L’aspect de la radio
La popularité de la radio s’est accrue dans les années 1920, en partie grâce à l’amélioration de la programmation. Les entreprises produisent des récepteurs plus fiables et plus faciles à utiliser. En entrant dans les salons, les récepteurs radio sont devenus des objets d’intérêt visuel autant qu’auditif. Les fabricants ont conçu des meubles dans des styles historiques populaires. Les meubles de style Queen Anne ou Chippendale se vendent bien. Ces styles correspondent aux goûts des propriétaires des classes moyennes et supérieures.
La publicité présente la radio comme un objet tout à fait moderne. Mais les radios ressemblaient à des meubles existants et se présentaient dans des styles familiers. Les design modernes témoignent de l’enthousiasme suscité par le nouveau média électronique, capable d’assurer une communication instantanée. Les lignes en zigzag et les décorations abstraites au design « moderne » d’inspiration française donnaient vie à des récepteurs par ailleurs banals.
Au milieu des années 1930, les récepteurs radio eux-mêmes ont contribué à faire entrer le design moderne dans les foyers canadiens. Les petits modèles de table sont les premiers à afficher un style moderne. La façade du RCA Victor « Globetrotter P6-1 » présente le motif Art déco courant d’une « fontaine gelée ». Ce motif a pu rappeler aux utilisateurs les gratte-ciels effilés qui commençaient à marquer l’horizon des villes, comme Montréal. C’est à son usine principale de Montréal que RCA produisit cette radio.
D’autres modèles de table présentaient la rapidité des communications radio grâce à un design épuré. Le style épuré est devenu populaire dans les années 1930 et a apporté des formes courbes à l’architecture, aux automobiles et aux produits de tous les jours. Le balayage horizontal des détails métalliques autour du bord et à travers le haut-parleur de cette radio Sparton en bois illustre cette tendance populaire.
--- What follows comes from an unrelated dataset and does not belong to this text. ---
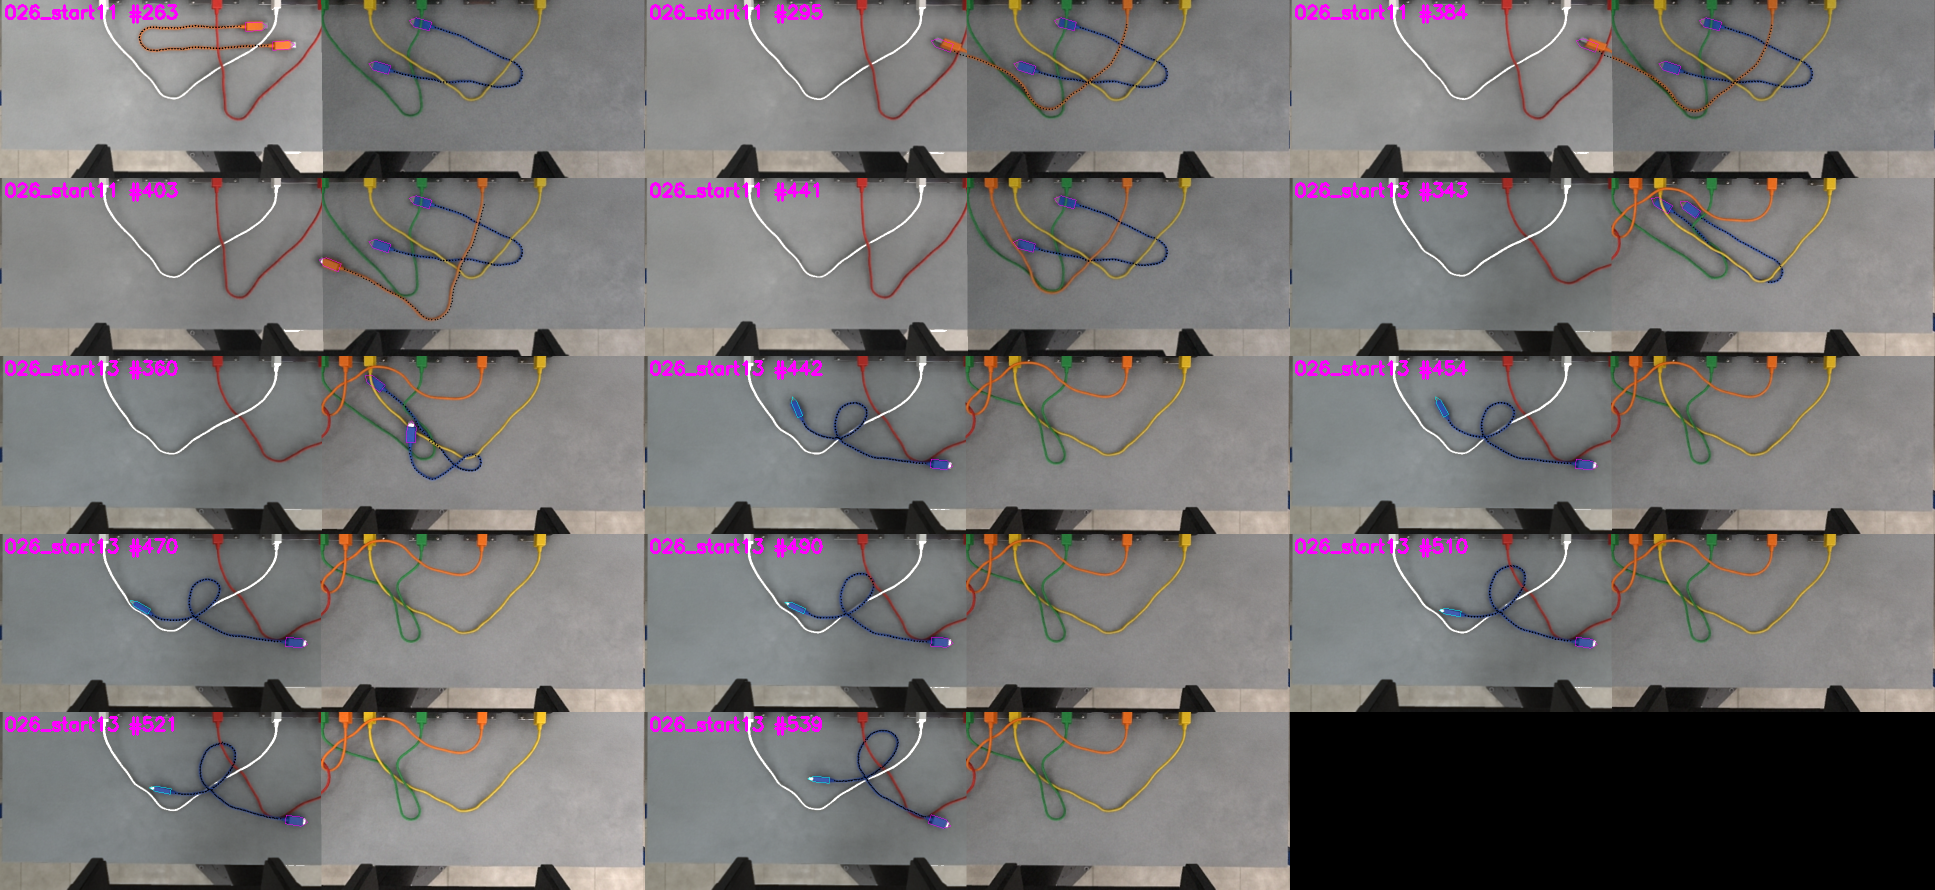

Le modèle 85 de Marconi témoigne de l’abandon progressif des meubles d’époque au profit d’appareils modernes dans les grands meubles. La grille du haut-parleur est placée derrière des fuseaux sculptés. Les fuseaux évoquent les cordes d’un instrument de musique ou peuvent faire référence aux détails ornementaux des meubles d’époque. Ces détails décoratifs sont associés à un grand cadran de radio ovale qui évoque les compteurs de vitesse des voitures ou des avions contemporains. Au-dessus, un « œil magique » s’allume, marquant visuellement l’arrivée d’une station sur une fréquence claire. Dans l’ensemble, ce récepteur convenait parfaitement à un salon canadien doté d’un mobilier traditionnel ou moderne.
Contrairement aux grands meubles en bois, les radios de table plus petites ont permis aux concepteurs de travailler avec de nouveaux matériaux. Parmi ces nouveaux matériaux, on trouve la bakélite et d’autres formes précoces de plastique. Le modèle D-25 de Crosley, que l’on voit ci-dessous, en est un excellent exemple. Ses surfaces lisses et arrondies conviennent parfaitement à l’idée de vitesse associée à la radio. Les sons pouvaient voyager instantanément d’un endroit à l’autre de la planète jusqu’à la maison. La forme et le matériau contribuaient à représenter la modernité de la radio.
Les récepteurs radio sont devenus des éléments colorés dans les salons, les cuisines et les chambres à coucher. Les designers expérimentent avec les formes et les pigments. Par exemple, la gamme de radios « Baby Champ » de Northern Electric mettait en avant la diversité des couleurs disponibles. Dans les années d’après-guerre, les gens ont continué à associer la radio au design moderne. L’épuration des lignes et l’ornementation de l’Art déco ont cédé la place à des formes plus simplifiées et rectangulaires. Cela se remarque, par exemple, dans le changement de design du Baby Champ dans les années 1940.